Our strategy for each of these businesses includes continued investment in organic growth initiatives, plus a healthy mix of add-on acquisitions. At Skalar, for example, we helped the management team identify and execute five complementary founder-owned add-on acquisitions expanding Skalar’s geographic footprint in North America (EST Analytical* and PromoChrom*) and Asia (GERSTEL*’s Japanese and Chinese subsidiaries), while continuing to strengthen Skalar’s European footprint (GERSTEL*, TE Instruments* and LCTech*). On the organic-growth side, having a global sales channel provides accelerated expansion opportunities for all brands. Additionally, we are supporting numerous new product-development efforts at the company, particularly around software and consumables as we look to increase high-quality revenue. We’ve followed a similar global acquisition strategy with Germany-based AnalytiChem, completing seven add-on acquisitions across six countries – Belgium, the Netherlands, the UK, Canada, USA and Australia – in a little over two years.  

In contrast, our strategy for ifp Labs is much more regionalized, focused solely on the pan-European market. To that end, our M&A efforts have been more focused on Europe, with one of our acquisitions expanding ifp’s capabilities in the water testing space, while the other three acquisitions expanded our food quality laboratory network in the UK. All seven add-ons at AnalytiChem and all four add-ons at ifp Labs were family- or founder-owned as well. 
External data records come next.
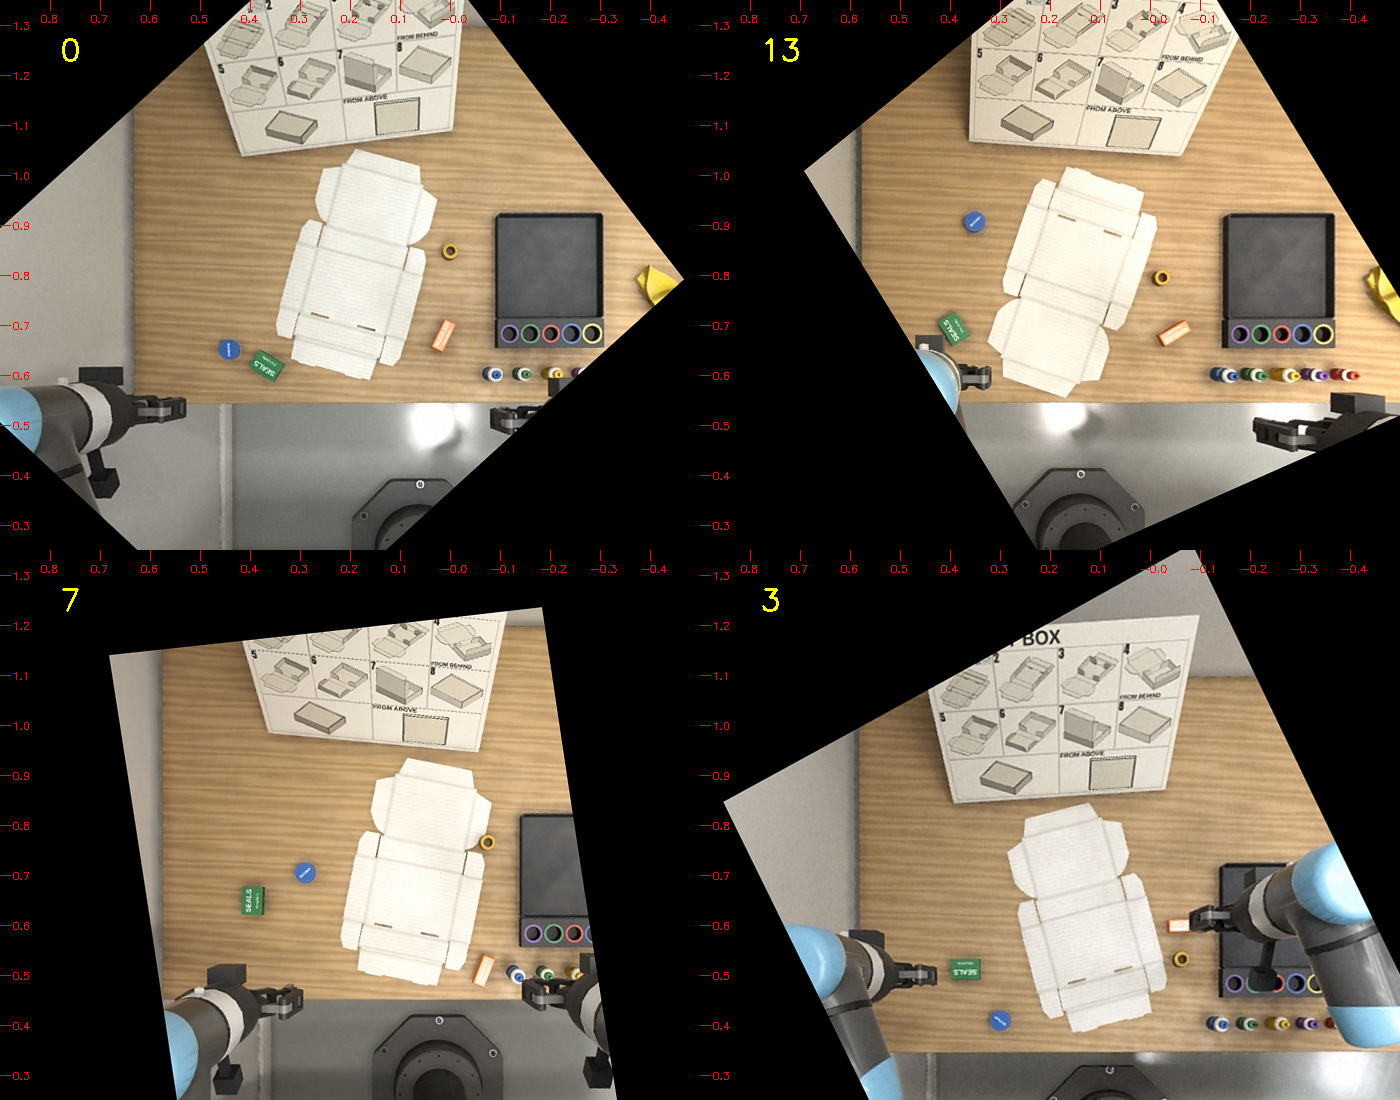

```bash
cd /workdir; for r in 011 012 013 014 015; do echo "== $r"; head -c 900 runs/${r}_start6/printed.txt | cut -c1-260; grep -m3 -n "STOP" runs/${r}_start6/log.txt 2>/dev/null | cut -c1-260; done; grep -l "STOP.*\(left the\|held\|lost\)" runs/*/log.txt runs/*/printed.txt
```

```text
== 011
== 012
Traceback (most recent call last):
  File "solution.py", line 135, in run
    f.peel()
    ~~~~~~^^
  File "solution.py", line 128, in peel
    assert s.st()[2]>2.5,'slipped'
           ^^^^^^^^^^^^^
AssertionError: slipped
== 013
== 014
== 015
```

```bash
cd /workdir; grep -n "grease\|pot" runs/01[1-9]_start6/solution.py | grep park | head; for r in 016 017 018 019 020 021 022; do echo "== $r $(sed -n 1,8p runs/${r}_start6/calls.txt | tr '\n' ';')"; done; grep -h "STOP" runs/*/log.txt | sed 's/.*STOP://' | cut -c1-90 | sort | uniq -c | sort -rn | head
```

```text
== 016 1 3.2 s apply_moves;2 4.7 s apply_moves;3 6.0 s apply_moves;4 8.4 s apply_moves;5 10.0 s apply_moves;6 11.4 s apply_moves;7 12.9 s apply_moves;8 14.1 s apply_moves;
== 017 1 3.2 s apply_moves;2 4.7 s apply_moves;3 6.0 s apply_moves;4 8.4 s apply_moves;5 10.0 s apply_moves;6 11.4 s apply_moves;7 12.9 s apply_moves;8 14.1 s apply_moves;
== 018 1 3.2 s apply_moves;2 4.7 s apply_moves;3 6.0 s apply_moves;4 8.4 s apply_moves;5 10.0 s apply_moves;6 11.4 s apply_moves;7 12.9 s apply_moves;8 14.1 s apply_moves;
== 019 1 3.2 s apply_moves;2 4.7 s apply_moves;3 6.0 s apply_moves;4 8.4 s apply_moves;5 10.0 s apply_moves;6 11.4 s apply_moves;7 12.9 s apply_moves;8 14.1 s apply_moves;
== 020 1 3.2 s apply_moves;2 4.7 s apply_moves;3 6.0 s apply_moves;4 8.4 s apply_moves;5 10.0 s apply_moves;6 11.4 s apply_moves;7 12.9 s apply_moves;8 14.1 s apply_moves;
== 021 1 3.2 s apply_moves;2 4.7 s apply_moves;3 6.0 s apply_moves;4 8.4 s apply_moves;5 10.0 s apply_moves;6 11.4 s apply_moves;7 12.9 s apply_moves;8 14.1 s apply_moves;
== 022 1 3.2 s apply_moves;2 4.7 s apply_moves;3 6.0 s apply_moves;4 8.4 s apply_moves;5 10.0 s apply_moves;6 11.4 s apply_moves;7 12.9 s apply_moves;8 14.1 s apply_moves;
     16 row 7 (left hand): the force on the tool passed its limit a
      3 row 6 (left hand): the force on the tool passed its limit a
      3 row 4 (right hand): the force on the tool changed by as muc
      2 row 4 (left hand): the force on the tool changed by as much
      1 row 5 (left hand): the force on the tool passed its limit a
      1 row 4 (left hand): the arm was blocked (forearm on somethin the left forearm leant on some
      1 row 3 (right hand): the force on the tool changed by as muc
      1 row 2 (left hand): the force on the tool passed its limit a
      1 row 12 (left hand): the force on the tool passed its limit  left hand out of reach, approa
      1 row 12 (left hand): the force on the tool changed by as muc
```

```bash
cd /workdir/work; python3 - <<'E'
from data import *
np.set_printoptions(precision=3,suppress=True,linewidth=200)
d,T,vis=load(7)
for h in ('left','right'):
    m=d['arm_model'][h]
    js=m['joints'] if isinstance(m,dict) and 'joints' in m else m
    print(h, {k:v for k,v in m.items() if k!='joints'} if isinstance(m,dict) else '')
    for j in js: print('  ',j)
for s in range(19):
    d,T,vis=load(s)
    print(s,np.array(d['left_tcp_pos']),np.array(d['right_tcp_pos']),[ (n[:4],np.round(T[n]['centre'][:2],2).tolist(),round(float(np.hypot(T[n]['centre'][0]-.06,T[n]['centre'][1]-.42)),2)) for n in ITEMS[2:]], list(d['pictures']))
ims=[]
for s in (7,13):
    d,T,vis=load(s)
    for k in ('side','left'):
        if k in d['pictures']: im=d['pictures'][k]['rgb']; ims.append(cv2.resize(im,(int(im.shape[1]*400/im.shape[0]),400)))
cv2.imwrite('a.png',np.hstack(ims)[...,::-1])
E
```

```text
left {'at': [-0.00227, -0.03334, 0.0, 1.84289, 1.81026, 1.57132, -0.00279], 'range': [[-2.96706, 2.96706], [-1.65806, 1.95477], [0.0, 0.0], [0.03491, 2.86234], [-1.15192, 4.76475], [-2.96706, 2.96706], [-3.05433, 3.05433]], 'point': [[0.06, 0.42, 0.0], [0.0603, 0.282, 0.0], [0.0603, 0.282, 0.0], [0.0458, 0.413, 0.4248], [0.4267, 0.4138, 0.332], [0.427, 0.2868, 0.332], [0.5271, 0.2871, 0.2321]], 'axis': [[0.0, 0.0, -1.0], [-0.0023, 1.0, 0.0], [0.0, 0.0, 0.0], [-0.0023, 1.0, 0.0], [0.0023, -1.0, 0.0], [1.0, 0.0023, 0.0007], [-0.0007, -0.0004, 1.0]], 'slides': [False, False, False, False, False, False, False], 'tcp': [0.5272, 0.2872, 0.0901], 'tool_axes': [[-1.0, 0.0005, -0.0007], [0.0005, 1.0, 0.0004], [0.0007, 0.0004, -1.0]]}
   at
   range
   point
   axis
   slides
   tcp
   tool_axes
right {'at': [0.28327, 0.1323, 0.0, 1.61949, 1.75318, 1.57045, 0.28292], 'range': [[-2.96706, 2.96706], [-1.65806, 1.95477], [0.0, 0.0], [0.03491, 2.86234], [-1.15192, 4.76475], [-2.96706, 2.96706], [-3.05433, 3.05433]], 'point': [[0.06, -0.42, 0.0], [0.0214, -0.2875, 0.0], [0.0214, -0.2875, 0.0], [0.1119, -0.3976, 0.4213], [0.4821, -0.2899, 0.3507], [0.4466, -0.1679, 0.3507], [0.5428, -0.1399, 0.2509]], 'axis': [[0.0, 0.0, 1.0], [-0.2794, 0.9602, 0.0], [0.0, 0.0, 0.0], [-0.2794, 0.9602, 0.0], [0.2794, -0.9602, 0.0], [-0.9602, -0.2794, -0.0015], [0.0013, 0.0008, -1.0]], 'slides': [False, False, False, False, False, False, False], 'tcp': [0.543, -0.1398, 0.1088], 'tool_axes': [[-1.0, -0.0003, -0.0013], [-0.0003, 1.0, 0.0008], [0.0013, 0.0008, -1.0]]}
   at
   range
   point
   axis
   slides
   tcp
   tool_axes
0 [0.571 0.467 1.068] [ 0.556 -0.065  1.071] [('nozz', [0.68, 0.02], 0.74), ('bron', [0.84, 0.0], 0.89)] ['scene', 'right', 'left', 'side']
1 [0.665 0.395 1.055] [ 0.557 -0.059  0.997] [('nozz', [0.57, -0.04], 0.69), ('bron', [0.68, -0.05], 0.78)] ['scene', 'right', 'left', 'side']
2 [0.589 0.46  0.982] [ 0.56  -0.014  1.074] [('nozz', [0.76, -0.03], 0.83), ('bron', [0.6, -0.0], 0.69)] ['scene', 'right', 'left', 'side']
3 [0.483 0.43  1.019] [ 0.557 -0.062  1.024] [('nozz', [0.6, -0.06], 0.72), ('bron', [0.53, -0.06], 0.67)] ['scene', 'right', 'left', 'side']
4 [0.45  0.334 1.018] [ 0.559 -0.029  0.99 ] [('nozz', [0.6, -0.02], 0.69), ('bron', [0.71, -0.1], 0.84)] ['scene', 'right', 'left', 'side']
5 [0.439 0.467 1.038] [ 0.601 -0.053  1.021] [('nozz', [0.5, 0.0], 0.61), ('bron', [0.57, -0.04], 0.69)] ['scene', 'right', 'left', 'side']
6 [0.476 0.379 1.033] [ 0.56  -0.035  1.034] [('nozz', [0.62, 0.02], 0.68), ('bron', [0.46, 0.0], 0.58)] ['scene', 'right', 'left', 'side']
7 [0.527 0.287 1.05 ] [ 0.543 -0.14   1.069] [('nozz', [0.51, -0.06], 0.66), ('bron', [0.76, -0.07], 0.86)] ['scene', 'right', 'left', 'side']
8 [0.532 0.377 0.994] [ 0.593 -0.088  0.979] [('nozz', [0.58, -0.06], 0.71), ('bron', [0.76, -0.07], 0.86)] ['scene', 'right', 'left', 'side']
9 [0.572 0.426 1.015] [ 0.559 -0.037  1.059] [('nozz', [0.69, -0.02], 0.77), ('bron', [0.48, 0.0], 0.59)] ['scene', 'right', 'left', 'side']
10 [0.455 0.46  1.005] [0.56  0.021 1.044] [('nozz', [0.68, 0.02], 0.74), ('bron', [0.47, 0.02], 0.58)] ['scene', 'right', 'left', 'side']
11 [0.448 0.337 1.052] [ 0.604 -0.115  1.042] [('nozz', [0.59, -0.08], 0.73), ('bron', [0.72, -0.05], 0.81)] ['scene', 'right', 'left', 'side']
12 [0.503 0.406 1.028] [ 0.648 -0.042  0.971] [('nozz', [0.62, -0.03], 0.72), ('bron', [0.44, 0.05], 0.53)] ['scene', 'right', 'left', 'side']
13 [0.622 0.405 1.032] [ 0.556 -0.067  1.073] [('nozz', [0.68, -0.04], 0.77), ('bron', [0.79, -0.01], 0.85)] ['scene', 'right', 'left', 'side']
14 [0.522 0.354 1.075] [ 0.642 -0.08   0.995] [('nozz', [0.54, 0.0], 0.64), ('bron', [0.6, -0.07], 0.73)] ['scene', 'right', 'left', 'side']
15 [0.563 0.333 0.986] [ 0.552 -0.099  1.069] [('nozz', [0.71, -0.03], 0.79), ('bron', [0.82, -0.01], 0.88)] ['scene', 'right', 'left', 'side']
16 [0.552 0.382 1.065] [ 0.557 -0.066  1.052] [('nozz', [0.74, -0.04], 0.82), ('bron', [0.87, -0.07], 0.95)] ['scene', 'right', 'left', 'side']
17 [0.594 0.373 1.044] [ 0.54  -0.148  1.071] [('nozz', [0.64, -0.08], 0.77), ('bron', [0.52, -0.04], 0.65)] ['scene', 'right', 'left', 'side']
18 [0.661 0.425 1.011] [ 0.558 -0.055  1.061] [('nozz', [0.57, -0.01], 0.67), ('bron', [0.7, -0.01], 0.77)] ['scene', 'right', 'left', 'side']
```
Our strategy and approach is not one-size-fits-all; it is highly tailored to the specific circumstances and desires of a given company’s  management team. We believe our experience with family- and management-owned businesses across a wide range of geographies, business models and end-markets provide a strong foundation for us to support our companies. 

The road ahead 

We continue to be excited about the investment opportunities in Europe across a wide range of industrial tech and life science tools markets. The market overall continues to be highly segmented, with domestic champions on the cusp of turning into global and pan-European leaders through acquisitions and organic growth. We are excited to support these innovative companies through the next phase of their growth journey—please feel free to get in touch if you would like to speak with us.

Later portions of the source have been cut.